FW 453: Stage Structured Growth, 2/11-2/18

Review

• Our pop growth models have been

  • limited to a single term (lambda or r)

  • applied to an entire pop

• Today, we transition to acknowledging individuals of different (st)ages have different contributions to pop growth

Stage Vs Age

Stages can depend on actual age, but also developmental, morphological, or potentially behavioral stages.

Stage structured growth

• We can answer questions like

• does shooting adult cormorants have the same effect on pop growth as oiling their eggs?

• how many female deer need to be sterilized to reduce their abundance? is that the same as effect as harvesting adult males? juveniles harvested?

• what management options would be most efficient at recovering endangered bighorn sheep? protect adults or increase connectivity for juveniles?

• what are the effects of different stressors on sage grouse pop growth? are these effects uniform across stage classes and sex?

Sea turtles

To create a stage-based projection matrix, we must estimate, for each stage, the reproductive output (Fi), the probability of surviving and growing into the next stage (G,). and the probability of surviving and remaining in the same stage (P,).

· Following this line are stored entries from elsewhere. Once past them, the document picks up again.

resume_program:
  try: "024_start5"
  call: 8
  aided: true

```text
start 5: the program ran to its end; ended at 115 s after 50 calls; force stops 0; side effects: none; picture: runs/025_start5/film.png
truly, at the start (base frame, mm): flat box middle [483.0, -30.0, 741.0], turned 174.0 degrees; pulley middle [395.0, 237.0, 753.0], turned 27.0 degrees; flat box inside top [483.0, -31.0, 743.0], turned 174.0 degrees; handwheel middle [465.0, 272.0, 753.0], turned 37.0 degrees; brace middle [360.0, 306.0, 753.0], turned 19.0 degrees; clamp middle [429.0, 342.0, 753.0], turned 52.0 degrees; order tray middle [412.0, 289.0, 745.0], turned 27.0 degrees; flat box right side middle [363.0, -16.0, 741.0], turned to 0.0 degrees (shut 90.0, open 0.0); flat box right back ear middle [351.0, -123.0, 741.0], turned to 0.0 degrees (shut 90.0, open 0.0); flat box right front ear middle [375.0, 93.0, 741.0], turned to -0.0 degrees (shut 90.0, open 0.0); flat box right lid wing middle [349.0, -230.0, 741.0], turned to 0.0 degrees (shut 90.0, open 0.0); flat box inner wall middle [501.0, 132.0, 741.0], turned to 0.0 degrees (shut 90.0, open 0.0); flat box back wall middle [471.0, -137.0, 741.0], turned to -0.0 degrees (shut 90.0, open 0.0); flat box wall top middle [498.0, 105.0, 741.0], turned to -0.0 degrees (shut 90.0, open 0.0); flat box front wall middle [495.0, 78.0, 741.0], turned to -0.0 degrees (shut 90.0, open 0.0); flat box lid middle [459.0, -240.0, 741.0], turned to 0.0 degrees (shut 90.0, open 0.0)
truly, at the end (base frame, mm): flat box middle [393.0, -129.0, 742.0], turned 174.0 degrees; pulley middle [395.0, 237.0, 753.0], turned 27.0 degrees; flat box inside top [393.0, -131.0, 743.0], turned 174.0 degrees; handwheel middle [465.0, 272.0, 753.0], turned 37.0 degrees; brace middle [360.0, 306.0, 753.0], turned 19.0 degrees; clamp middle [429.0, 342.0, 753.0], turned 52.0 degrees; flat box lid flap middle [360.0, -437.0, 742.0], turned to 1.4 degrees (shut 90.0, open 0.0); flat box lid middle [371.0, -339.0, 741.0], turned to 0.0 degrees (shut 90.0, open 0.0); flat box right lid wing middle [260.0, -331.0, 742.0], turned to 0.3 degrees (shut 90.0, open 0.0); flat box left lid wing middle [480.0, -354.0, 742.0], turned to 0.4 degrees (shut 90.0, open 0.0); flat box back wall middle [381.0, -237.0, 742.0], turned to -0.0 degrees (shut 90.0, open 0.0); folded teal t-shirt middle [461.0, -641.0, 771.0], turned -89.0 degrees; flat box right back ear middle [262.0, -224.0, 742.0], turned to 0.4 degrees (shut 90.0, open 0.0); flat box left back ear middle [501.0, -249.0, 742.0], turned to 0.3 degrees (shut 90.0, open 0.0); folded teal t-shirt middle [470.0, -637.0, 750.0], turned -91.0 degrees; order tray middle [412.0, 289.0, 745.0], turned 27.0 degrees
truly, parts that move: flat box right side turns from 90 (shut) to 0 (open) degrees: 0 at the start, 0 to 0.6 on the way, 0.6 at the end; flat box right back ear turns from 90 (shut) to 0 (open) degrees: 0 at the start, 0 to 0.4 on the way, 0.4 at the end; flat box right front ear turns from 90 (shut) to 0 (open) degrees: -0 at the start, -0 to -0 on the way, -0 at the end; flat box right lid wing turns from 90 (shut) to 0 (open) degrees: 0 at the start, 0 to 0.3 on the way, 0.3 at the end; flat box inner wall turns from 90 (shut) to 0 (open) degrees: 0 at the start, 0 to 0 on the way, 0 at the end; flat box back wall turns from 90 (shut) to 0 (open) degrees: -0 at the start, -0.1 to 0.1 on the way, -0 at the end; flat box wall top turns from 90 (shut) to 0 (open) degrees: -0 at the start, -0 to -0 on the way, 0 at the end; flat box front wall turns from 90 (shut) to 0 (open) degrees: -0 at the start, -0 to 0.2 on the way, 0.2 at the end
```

The fecundities Fi are given in Table 3. The transition probabilities Gi and Pi can be estimated from the stage- specific survival probabilities pi and stage duration di

• Eggs, hatchlings

• Small juveniles

• Large juveniles

• Subadults

• Novice breeders

• 1st-yr remigrants

• Mature breeders

• 50% decrease in survival or fecundity

• 50% increase in fecundity or an increase in survivorship to 1.0 (100% survival)

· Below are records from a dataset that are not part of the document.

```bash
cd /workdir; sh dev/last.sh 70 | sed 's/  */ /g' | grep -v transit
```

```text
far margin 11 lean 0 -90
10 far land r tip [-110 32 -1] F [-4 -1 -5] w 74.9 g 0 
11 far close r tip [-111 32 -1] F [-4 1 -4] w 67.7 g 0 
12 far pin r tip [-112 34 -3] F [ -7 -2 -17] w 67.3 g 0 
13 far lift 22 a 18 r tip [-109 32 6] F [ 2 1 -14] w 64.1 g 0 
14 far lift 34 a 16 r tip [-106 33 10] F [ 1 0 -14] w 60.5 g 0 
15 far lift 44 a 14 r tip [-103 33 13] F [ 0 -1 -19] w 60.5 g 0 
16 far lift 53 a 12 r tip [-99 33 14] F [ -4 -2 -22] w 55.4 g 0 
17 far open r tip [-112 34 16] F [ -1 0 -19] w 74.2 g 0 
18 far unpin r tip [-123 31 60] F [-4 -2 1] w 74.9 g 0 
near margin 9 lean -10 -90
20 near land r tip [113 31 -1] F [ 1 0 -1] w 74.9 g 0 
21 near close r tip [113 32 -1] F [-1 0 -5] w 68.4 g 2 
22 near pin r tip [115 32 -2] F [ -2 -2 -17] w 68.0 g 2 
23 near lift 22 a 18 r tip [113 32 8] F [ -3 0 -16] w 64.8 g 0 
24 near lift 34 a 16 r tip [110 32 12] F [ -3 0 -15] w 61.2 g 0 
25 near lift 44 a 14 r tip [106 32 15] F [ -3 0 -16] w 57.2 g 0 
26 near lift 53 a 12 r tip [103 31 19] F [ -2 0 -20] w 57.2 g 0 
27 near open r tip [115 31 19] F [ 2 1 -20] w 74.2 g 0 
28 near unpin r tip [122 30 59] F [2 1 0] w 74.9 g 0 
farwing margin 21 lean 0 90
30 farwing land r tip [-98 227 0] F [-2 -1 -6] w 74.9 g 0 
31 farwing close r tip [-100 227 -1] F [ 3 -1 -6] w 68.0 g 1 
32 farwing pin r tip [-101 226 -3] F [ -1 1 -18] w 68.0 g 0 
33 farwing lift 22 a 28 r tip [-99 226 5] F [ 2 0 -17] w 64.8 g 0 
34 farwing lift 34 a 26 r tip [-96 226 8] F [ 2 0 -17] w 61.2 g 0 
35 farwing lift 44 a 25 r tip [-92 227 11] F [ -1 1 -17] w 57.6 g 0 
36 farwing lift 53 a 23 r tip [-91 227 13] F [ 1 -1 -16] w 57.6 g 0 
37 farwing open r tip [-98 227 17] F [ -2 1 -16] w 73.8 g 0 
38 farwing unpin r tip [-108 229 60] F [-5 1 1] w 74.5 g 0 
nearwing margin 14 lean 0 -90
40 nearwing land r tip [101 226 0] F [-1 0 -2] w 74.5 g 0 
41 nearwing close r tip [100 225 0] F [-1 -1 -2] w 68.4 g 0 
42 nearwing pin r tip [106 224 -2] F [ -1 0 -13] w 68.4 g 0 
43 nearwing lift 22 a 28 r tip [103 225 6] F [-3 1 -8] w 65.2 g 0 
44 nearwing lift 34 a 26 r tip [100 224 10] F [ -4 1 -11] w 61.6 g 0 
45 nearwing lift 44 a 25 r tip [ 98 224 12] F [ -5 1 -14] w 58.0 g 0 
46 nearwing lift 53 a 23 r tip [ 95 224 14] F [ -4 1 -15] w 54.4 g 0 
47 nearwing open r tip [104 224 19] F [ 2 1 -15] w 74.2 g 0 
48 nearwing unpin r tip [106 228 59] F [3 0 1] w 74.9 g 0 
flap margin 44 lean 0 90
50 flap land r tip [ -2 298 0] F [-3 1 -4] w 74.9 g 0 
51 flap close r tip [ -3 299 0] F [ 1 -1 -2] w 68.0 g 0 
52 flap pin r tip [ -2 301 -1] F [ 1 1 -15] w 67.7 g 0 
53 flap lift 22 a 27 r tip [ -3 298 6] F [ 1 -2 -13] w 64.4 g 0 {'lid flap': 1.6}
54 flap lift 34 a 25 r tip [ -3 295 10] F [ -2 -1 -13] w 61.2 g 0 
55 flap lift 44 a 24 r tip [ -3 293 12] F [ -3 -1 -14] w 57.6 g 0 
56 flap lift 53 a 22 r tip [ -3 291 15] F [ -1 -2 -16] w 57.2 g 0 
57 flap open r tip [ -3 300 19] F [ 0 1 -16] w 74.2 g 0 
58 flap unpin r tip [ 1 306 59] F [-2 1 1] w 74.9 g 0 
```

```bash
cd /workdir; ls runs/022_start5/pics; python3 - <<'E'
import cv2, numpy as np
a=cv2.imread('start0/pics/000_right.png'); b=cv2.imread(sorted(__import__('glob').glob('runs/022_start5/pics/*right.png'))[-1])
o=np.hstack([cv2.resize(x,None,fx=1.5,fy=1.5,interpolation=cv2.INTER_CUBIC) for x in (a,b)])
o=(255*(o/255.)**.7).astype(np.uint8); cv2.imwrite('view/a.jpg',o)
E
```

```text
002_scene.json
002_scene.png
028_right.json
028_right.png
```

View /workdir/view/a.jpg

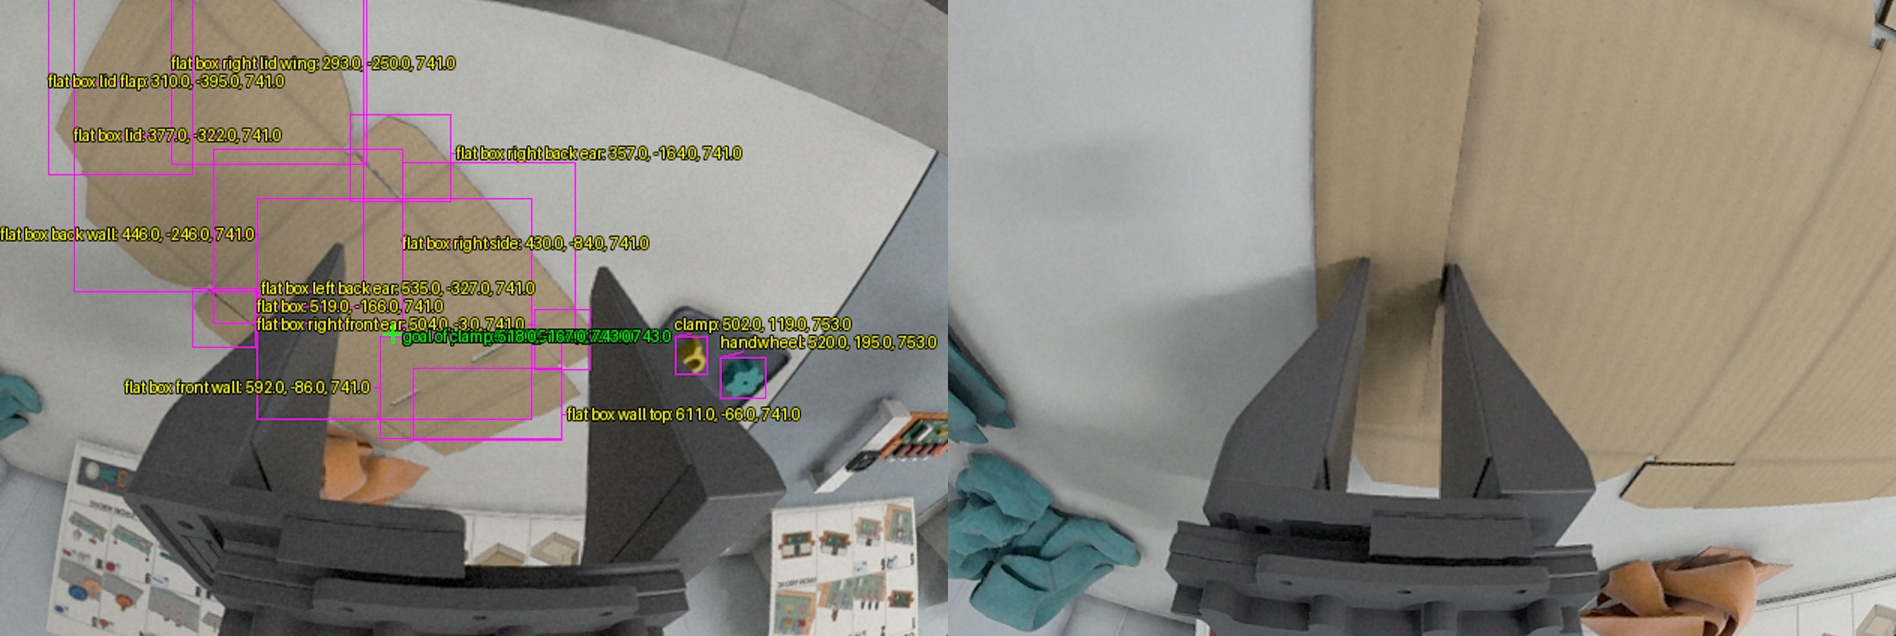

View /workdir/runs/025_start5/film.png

• using population analysis to manage species

  • even if hatchling survival were increased to 100%, loggerheads would decline

  • instead, pop growth rate was most responsive to decreasing mortality of juveniles and secondarily mature adults

  • because of these, Turtle Excluder Devices (TEDs) were required to be installed in shrimp nets

  • the number of turtles killed in nets declined by about 44% after TED regulations were implemented

  • has helped increased turtle recovery

Example: Common frogs

• frog species found throughout europe

• vital rates and abundance for

  • pre juveniles (egg, tadpole, overwintering metamorph form)

  • juveniles (considered juvenile for 2 years)

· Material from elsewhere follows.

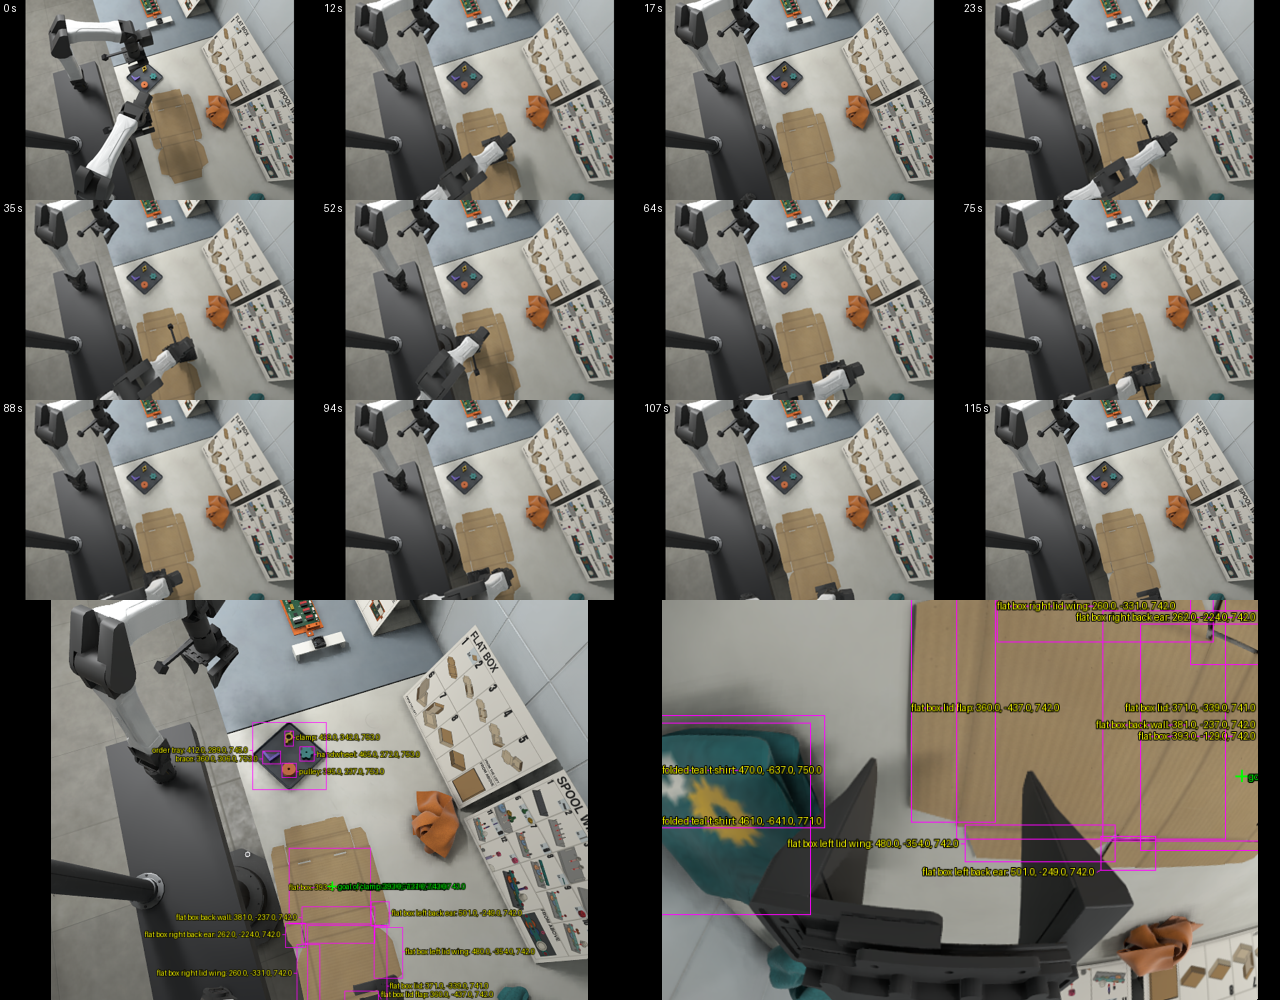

  • adults (may live multiple years)

• how to project abundance T years into the future

Structure to numbers

• A population-projection matrix is just an organized way to project a population forward one time step

• 

• The "population projection matrix" describes the number of offspring born to each stage class that survive a given time period as well as the proportion of individuals in each stage class that survive and remain in that stage

  • vs. those that survive and enter another stage, otherwise known as the "transition probability."

• Thus the elements of the matrix A incorporate the fecundity, mortality, and growth rates of each stage class.

• The Leslie matrix divided the population into equal age classes.

• In the Lefkovitch matrix, there is no necessary relation between stage and age; the fundamental assumption is that all individuals in a given stage are subject to identical mortality, growth, and fecundity schedules.

Matrix review

• The top row of the matrix is not just number of offspring (fecundity)

  • rather it refers to reproductive contribution to the next time step (number of offspring x survival)

• The diagonals are the probabilities of surviving and remaining in the same stage class

• The sub-diagonals are the probabilities of surviving and transitioning to the next stage class

Matrix example

n(t+1) = M*n(t) (6.1)

M_r x c (rows by columns)

3 rows and 1 column, so 3 by 1 pop vector for [ 70 20 10 ] (vertical down)

M_3×3 x N_3×1 = A_3×1 (multiply by outer components)

Basically, multiply each number in a row in a matrix by the numbers in the pop vector. So, if we had [0, 52, 279.5] and a pop vector of [70 20 10] (vertical down), it would be [(0×070) + (52×20) + (279.5 × 10)] and so forth going down the original matrix multiplying the numbers.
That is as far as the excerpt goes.